A decisive European response is needed, such as the European Central Bank providing unlimited loans to replace money taken out in bank runs, capping of interest rates on sovereign debt, Eurobonds and abandoning austerity-centred policies.
But if these policies are not taken, the Eurozone may disintegrate, with one study suggesting GNP falls on 7% to 13% in various countries, and if a full Eurozone break up takes place there could be a freeze in the financial system, a collapse in spending and trade, many lawsuits and Europe facing a situation of political limbo.
The impact on the world would be worse than the Lehman collapse. Though the implication is that this should not be allowed, a Greek exit would greatly increase the likelihood of these dangers.
If Greece leaves, the Eurozone will have to change fundamentally but if that is impossible, large crises will be repeated in a nightmare.
There would have to be a choice between a stronger union of European countries (which many do not like) or endless crises in future, or a break up now.
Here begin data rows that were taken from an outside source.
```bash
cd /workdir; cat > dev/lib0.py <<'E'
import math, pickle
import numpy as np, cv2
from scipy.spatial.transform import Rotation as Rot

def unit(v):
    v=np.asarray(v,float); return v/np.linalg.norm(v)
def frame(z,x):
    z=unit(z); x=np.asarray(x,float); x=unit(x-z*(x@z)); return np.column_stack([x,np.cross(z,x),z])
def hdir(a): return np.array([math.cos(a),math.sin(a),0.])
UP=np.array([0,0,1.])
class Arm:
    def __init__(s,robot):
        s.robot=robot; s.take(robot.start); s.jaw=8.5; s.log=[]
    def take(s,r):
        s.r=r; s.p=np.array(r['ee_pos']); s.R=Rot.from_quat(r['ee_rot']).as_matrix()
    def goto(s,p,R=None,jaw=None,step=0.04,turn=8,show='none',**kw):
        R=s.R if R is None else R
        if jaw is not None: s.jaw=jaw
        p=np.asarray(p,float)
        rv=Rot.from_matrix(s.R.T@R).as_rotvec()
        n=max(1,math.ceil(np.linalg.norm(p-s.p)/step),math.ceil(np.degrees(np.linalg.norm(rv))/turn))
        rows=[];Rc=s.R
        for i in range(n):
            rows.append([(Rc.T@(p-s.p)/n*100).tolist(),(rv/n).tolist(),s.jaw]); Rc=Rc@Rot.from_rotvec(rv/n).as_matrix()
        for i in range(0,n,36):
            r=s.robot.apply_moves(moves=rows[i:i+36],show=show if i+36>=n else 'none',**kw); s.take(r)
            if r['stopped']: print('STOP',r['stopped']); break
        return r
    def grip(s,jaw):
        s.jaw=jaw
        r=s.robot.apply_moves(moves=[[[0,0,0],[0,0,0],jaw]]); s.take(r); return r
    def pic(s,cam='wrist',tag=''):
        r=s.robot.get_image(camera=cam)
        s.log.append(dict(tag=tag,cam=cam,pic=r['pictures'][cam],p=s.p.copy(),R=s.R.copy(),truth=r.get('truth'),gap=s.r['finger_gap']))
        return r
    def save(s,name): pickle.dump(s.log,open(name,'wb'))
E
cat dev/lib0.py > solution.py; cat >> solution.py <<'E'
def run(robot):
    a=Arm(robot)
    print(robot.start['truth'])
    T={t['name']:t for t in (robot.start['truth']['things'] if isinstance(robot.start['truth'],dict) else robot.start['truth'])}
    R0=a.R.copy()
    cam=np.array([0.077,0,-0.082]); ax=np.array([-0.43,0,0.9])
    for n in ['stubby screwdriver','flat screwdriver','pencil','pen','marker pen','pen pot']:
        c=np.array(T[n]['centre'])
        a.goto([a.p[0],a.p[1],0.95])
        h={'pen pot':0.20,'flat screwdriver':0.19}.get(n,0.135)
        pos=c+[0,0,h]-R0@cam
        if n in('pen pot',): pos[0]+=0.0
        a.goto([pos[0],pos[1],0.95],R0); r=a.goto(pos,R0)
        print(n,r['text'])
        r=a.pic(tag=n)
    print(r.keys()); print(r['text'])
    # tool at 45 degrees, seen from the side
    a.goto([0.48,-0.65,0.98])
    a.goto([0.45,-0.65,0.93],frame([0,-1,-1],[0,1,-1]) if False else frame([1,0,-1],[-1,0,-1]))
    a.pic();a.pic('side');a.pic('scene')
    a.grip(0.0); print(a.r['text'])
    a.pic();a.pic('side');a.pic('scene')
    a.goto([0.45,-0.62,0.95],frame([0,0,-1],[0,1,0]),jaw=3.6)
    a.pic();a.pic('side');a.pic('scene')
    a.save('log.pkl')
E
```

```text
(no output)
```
No good choices exist, concludes Wolf.
The scenarios and predictions detailed above in the Wolf article are pessimistic, but may also be realistic not only because of the current economic situation, but also the apparent lack of conditions for a political solution.
Watching from the sidelines, with no ability to influence developments, many in the developing countries are disturbed by the turn of events. It will likely lead to a weakening of the global economy at best and a full blown crisis at worst, with the developing countries at the receiving end in terms of trade downturn, financial reverberations, and declining incomes and jobs.
It is apparent, once again, that a global forum should exist where all countries can discuss developments in the global economy and contribute their views on what needs to be done.
In the inter-connected world, policies and events in one part (especially in the core countries) affect all others.